At a sheltered spot I stop for a quick but late lunch before making it to the 933 metre summit. At least I have a view but the biting wind means it is a fleeting visit and not a place to hang around despite it being June. I have two more Munro’s on the cards today but by now I am losing time in this rugged terrain. Heading east I descend to a col before climbing diagonally to Bealach Buidhe across pathless terrain. Beinn a’ Chroin my second Munro seems to be surrounded by cliffs with few chinks in its armour although I do spot a possible way up. Having found a path, I decide to follow this which ascends around the southern side of the cliffs with an increasing steep drop to my right. I am expecting an easy way up but I am eventually confronted by a rock step about head height and no easy way up and with no easy hand holds. It isn’t the place to have a fall. I ponder the possibility as it is likely that I will have to return this way. Placing my walking pole on the ledge above I carefully lever my way up the step and soon meet a party of walkers coming down which I will join up with towards the end of the walk. Once on the summit plateau I make for the highest point via some false summits. I am satisfied that I had reached the 942 metre summit and again don’t hang around.
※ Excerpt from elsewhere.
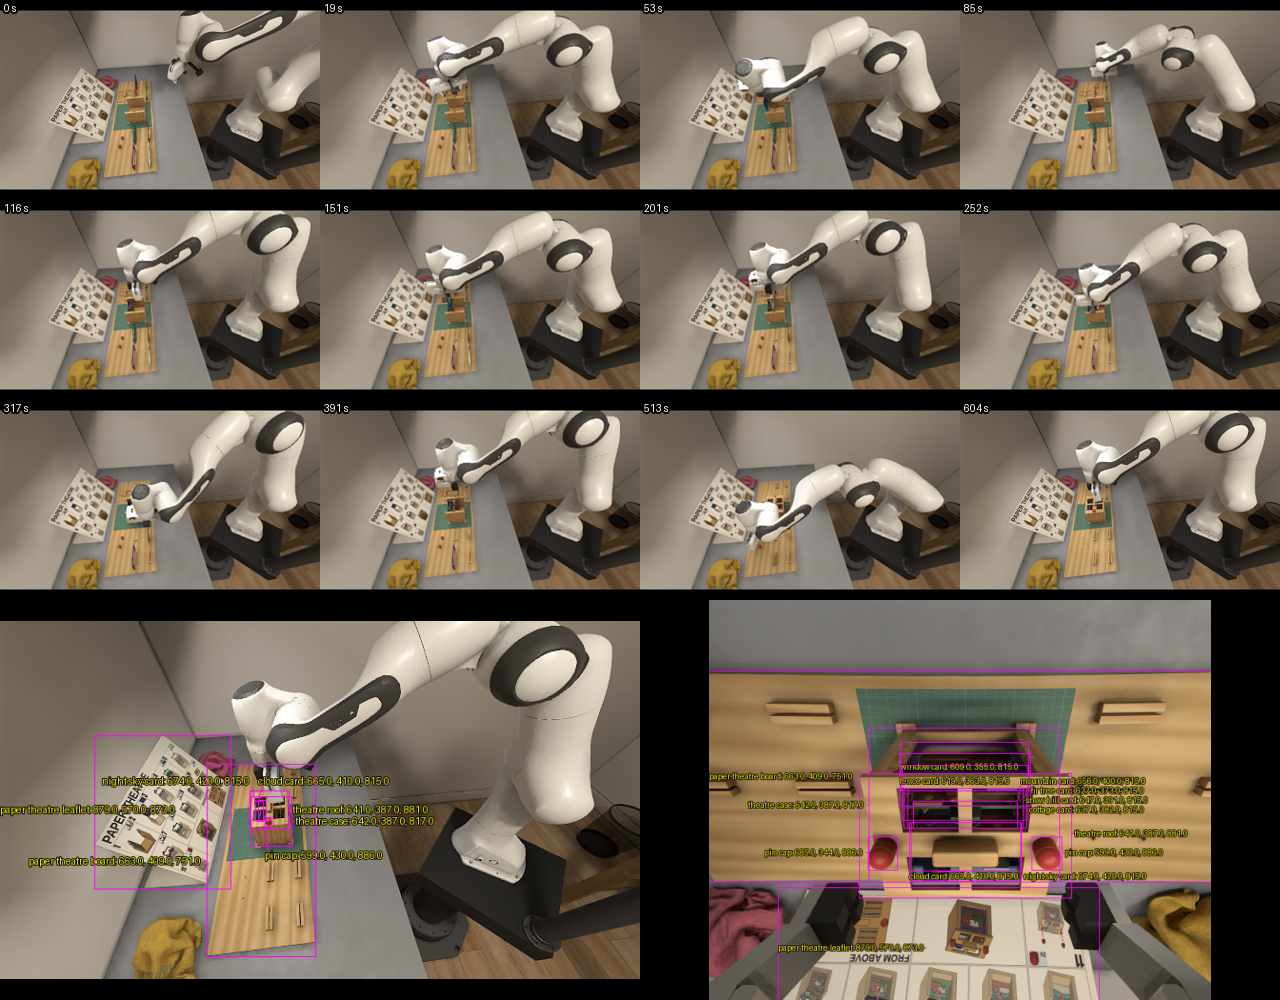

My main concern is that dreaded rock step on the way down. Remembering the possible alternative gap in the ring of cliffs I opt to head there but from above it isn’t easy to find. Dropping too low too early will be a big mistake. Skirting around the western spur of the mountain it is with relief to see the easy way down but this too proves quite steep but at least there is no rock step. It is then a straight forward walk across to Bealach Buidhe.

The last peak of the day is An Caisteal and the highest, topping out at 995 metres. It is now a 200 metre ascent up the rocky spur. The party that I had seen earlier are almost at the top. In a bitterly cold wind I toiled up to the top, and again I have no appetite to linger on the summit so it is just a quick photograph stop to prove that I had bagged yet another summit.
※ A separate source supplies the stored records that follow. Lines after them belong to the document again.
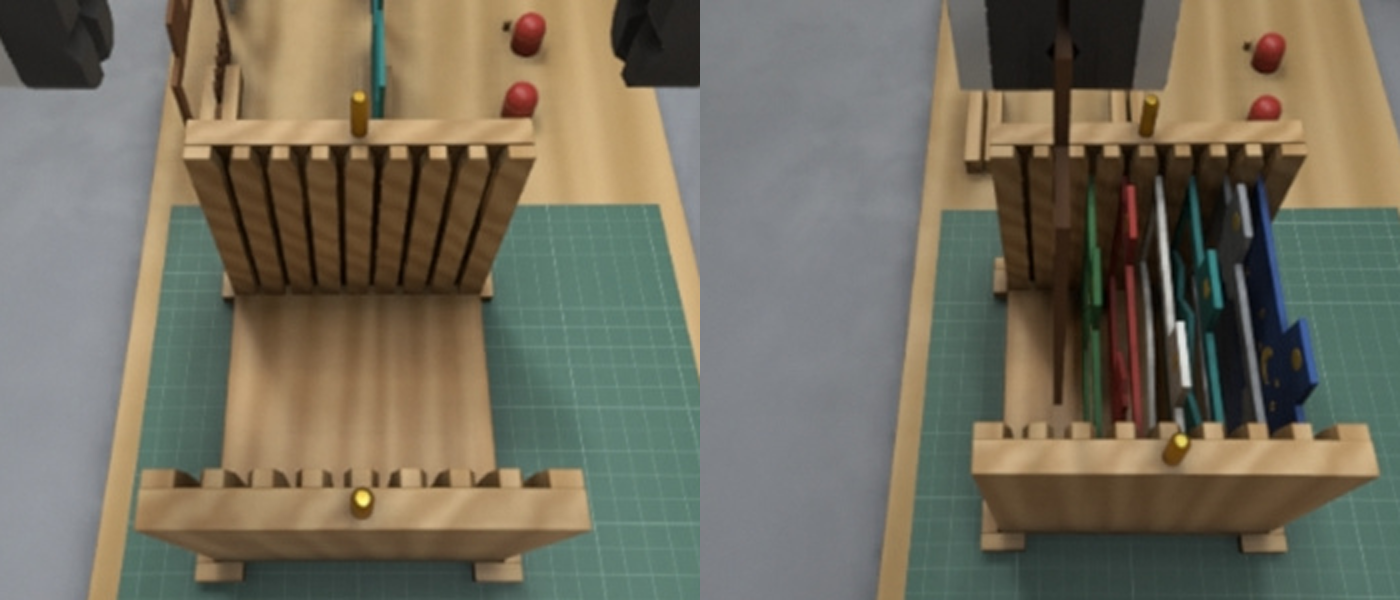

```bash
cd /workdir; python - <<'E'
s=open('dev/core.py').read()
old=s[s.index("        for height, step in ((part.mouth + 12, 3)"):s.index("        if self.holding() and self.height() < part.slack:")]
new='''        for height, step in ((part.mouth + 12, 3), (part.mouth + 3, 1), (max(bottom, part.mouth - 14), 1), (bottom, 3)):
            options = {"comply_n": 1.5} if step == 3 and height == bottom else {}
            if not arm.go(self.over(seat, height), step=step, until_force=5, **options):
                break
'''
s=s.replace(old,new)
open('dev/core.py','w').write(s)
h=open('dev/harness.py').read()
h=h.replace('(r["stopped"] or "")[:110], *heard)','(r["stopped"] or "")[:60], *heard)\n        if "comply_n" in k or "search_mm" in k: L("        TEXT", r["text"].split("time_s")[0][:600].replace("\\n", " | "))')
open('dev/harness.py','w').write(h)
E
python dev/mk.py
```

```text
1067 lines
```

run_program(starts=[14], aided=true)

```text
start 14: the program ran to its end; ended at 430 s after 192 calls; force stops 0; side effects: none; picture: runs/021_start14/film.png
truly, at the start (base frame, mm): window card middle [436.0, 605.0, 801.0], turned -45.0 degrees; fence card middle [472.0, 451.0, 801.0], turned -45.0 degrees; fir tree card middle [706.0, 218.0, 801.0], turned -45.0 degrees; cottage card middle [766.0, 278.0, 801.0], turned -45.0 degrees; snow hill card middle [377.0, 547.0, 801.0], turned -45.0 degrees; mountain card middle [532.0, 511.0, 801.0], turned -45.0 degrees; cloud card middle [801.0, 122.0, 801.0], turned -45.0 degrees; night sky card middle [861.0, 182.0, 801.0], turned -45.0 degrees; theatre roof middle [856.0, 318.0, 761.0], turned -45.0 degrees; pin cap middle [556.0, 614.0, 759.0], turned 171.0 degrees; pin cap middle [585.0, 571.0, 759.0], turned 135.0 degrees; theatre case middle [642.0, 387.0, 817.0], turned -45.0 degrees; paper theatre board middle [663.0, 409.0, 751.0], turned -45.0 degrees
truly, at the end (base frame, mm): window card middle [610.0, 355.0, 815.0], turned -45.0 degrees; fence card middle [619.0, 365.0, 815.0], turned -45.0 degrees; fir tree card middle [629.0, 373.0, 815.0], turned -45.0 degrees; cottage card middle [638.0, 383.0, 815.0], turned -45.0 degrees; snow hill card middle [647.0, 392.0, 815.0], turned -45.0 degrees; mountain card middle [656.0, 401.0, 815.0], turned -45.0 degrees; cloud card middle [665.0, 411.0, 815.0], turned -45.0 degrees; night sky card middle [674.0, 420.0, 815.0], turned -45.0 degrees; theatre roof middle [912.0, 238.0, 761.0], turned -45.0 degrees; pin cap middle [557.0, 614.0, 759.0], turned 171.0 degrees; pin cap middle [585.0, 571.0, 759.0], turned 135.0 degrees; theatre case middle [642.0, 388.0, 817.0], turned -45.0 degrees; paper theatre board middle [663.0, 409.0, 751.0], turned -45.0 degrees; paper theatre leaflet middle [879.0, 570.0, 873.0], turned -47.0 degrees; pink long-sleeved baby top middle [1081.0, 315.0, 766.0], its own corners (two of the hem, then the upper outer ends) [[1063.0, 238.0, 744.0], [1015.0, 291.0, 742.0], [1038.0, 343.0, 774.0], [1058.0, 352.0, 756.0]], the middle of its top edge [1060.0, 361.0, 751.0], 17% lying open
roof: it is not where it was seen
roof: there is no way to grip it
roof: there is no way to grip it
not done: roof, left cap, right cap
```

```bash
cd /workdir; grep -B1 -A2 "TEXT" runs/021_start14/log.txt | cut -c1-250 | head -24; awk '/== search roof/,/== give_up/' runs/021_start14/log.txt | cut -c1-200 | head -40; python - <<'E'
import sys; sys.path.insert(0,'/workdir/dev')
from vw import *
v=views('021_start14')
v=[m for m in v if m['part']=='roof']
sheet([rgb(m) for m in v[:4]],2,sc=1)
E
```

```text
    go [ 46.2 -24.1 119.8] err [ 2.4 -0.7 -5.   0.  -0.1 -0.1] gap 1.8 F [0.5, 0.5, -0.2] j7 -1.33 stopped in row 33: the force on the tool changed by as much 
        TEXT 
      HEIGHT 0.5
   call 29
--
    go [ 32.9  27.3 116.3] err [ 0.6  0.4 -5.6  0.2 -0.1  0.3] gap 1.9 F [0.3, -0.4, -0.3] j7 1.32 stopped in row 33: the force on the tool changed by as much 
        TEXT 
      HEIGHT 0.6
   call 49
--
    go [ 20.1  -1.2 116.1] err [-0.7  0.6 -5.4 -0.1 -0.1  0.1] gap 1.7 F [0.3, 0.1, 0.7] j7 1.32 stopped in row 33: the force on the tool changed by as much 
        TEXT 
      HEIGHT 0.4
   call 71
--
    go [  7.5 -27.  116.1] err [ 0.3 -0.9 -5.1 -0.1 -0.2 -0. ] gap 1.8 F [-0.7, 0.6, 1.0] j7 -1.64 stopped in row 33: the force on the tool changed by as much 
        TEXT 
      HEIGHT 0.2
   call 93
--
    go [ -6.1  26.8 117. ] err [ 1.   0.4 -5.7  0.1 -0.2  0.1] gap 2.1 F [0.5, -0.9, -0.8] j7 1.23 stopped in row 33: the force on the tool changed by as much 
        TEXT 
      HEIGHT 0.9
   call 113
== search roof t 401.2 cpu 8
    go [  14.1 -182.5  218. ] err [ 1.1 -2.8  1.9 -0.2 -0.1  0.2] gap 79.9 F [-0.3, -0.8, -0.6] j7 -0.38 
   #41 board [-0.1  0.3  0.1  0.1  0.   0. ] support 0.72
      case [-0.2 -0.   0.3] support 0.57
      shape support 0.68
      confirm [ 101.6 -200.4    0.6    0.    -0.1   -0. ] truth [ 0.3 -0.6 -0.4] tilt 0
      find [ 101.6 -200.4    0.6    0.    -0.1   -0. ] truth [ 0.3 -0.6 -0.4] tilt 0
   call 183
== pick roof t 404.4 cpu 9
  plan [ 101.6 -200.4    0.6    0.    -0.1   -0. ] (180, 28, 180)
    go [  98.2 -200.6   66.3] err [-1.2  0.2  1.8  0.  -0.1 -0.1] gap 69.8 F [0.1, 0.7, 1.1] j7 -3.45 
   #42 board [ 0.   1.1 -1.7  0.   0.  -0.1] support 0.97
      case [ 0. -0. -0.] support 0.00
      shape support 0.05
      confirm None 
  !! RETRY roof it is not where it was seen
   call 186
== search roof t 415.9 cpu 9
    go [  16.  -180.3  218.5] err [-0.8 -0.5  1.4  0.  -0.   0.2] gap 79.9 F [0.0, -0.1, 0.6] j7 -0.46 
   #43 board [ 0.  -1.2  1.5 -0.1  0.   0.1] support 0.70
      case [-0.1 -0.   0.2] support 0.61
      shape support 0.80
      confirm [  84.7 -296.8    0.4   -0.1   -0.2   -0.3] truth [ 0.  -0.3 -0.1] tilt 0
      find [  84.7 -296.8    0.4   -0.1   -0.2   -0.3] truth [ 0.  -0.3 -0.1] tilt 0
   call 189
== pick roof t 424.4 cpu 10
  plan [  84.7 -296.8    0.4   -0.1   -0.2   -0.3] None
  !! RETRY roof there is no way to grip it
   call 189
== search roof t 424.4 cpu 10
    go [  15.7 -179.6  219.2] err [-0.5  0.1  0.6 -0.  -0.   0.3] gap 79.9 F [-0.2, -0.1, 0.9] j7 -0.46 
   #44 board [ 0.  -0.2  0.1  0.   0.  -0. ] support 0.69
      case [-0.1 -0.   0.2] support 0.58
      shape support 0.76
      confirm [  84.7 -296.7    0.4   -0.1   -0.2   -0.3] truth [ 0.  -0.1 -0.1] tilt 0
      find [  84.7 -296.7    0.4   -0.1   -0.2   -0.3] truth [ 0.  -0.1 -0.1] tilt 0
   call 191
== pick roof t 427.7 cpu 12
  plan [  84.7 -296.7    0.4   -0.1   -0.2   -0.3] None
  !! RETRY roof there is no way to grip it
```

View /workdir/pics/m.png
With time pressing, I am now well behind schedule. The easiest descent now is via Twistin Hill which indeed has one or two surprises up its sleeve with a gash in the ridge to cross and on its eastern side snow has drifted to around thirty feet. The other party are some half mile ahead of me and by now crossing the spur at Sron Gharbh. I follow on down the ridge with a head wind which makes my eyes water. It is even cold enough for gloves and yet this is June but it feels more like mid winter. At Sron Gharbh I decide to head directly off the ridge to a point where work is being carried out to harness the water on the Allt Andoran. Beyond that point a track has been constructed. It is a quick descent and I am pleased that the wind has dropped at lower levels. The other party has takebn a longer route for the descent and I have now almost caught them up. Crossing the Allt Andoran proves another matter and thankfully I have seen where the other party has crossed. The stream is running high and many rocks are submerged. It certainly isn’t the place to take a paddle. Safely across I soon catch up the other party who consist of a father and two adult sons. The father is tiring after doing a similar walk to the one I have done. One of the other son’s I get chatting to for the remainder of the walk. Since leaving the army, he was out on a challenge for charity to climb all the Munro’s before September but he had only just started this quest and the previous week he had been out in some atrocious weather and reading between the lines I just thought that he was being a bit too ambitious.

Well three Munro’s had been bagged after an early start from home and a three hundred mile drive I was now ready for a good rest.

Looking back along Twistin Hill towards An Caisteal, my last Munro of the day.